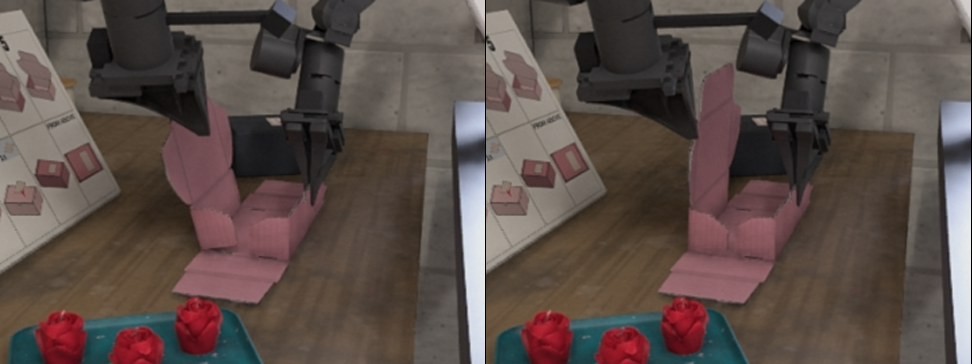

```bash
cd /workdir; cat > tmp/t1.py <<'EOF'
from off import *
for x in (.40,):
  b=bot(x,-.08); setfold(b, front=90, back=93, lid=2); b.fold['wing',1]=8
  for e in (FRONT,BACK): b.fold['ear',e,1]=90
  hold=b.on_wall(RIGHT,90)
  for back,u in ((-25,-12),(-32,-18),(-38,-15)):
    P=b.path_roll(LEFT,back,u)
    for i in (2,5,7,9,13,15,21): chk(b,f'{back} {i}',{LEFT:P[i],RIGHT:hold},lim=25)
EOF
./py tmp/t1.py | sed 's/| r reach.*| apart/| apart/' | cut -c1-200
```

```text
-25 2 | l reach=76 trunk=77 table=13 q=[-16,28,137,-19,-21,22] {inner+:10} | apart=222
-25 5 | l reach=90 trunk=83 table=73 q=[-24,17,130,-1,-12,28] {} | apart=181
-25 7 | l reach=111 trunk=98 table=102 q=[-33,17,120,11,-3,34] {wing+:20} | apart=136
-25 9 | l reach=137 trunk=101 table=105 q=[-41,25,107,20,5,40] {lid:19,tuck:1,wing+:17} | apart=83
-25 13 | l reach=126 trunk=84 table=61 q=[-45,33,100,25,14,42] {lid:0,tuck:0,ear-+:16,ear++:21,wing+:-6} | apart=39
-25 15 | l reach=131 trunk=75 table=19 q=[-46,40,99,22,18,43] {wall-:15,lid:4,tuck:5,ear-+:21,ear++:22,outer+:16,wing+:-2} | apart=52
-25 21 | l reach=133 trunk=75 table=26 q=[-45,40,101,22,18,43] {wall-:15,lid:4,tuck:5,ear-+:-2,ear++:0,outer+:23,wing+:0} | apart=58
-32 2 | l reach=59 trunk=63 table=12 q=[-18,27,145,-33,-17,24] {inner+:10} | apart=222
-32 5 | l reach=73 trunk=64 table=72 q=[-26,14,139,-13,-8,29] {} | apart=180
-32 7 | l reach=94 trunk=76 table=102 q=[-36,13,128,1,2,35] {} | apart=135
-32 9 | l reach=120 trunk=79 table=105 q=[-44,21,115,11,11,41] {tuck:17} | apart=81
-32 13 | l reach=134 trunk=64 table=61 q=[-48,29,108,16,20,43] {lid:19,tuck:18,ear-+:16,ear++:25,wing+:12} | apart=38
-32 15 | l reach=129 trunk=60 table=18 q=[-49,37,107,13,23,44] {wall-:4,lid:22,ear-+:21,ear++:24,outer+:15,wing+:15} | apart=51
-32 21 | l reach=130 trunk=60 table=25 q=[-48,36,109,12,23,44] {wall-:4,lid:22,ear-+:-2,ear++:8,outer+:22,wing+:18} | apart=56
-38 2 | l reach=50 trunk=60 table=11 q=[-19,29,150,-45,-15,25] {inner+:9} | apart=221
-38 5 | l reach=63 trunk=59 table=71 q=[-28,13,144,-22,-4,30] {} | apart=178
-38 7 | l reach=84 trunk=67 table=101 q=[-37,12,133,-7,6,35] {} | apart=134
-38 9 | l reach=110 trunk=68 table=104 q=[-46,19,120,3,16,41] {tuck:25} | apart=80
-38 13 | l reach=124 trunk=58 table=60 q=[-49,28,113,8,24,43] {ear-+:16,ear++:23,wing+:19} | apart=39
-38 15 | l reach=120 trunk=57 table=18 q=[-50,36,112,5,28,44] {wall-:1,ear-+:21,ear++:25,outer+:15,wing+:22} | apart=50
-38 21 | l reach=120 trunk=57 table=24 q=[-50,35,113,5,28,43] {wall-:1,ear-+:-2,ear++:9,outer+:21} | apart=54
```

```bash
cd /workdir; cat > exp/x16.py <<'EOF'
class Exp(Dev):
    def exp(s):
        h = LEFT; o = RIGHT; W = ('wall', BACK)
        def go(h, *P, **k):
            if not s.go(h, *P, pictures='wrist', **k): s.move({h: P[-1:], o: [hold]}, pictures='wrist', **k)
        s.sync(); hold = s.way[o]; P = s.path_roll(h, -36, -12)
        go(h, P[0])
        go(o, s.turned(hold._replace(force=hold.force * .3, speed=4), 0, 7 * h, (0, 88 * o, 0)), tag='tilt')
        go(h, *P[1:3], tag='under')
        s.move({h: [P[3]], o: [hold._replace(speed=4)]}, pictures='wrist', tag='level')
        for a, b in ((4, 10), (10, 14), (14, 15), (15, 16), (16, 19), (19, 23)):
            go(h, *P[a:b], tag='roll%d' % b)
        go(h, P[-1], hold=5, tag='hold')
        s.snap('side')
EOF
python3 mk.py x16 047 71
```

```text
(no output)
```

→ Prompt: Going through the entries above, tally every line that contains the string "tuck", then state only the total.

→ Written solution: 7